Finance News

DW Monday, June 29th, 2015: Refining Margins Back but Will They Remain?

14DWMonday copyBetween 2009 and 2014, refining margins rarely exceeded $5/bbl in Europe and $8/bbl in Asia, whilst the USA was the only safe-haven, averaging $15/bbl. In 2015, however, the game changed as the global oversupply triggered a crude price collapse, resulting in healthier refining margins – year-to-date averages in Europe are $9, $12 in Asia and the in USA $20.

This plot is not new and many would expect that in markets geared heavily towards light/sweet oil the premium for processing lower quality crude – the ‘complexity advantage’ – should tighten in a low oil price environment. However, this is not happening. Since early 2015, a barrel of Russia’s Urals trades at a discount to Brent of $1.5, oscillating in a -$1/-$2 range. Nigeria’s Bonny Light, arguably one of the highest quality crudes, traded last week at a 10-year low premium to Brent of $0.23, vs. +$2 in early 2014.

Many factors are at work here.

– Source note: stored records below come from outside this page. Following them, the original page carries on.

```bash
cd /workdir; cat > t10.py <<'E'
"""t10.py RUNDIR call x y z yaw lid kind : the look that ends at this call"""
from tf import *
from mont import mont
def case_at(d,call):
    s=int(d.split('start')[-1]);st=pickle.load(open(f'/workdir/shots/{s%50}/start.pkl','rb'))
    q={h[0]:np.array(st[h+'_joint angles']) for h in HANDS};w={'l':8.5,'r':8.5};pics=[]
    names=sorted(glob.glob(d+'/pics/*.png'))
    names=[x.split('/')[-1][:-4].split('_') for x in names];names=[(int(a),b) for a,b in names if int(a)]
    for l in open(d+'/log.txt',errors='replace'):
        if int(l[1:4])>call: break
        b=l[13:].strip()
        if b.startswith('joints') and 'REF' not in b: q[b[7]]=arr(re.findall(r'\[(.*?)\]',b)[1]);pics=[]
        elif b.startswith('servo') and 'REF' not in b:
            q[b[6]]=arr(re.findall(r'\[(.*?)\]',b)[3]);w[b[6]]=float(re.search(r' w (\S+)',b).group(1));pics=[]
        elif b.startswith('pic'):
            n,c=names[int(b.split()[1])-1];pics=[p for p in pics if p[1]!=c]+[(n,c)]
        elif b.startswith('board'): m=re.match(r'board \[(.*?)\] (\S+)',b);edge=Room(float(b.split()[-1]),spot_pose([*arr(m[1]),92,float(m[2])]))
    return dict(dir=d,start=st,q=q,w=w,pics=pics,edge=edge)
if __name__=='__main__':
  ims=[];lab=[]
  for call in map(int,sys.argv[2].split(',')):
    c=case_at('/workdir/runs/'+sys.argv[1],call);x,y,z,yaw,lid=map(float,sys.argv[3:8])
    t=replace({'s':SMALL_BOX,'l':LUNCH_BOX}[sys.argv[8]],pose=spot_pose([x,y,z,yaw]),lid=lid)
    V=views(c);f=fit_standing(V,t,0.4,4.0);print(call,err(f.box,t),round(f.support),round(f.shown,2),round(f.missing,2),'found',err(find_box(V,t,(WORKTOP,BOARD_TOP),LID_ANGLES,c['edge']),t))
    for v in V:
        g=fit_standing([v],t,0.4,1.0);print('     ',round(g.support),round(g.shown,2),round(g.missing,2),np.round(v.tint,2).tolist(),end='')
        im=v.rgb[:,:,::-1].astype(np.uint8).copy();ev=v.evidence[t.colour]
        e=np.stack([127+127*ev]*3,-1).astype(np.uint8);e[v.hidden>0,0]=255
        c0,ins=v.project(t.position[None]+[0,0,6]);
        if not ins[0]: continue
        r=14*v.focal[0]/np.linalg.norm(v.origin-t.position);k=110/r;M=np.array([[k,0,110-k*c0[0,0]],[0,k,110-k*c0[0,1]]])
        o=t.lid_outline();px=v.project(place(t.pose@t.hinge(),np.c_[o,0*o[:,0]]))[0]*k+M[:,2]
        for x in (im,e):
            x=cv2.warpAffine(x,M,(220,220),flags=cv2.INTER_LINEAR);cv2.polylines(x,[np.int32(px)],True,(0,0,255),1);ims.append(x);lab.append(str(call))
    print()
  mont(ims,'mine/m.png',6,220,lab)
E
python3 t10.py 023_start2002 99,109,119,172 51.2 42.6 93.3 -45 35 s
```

Firstly, the downstream supply chain is rather rigid, as refineries are designed and located for ease of supply and so process specific crude grades, making switching uneconomical. But the primary driver of reduced premiums is now the level of oversupply of crude. Spectacular growth in US light oil production has squeezed output of light/sweet West African, and heavy/sour South American crude grades. Meanwhile, the Middle East maintains production and becomes the reference for Asian buyers, leaving European refineries with a steady Russian output supplied through pipelines.

Recent history teaches the virtues of composure. Following the US fracking revolution, Gulf Coast refineries freshly upgraded to process anticipated heavy/sour foreign crude have not seen returns on their investments, while those who passed on costly upgrades are now well positioned to process booming domestic light/sweet production. However, refiners shouldn’t be banking on sustained high margins. As the market works through an enduring supply glut, and grapples with the prospect of renewed Iranian output, the complexity advantage is likely to prove as volatile as crude prices.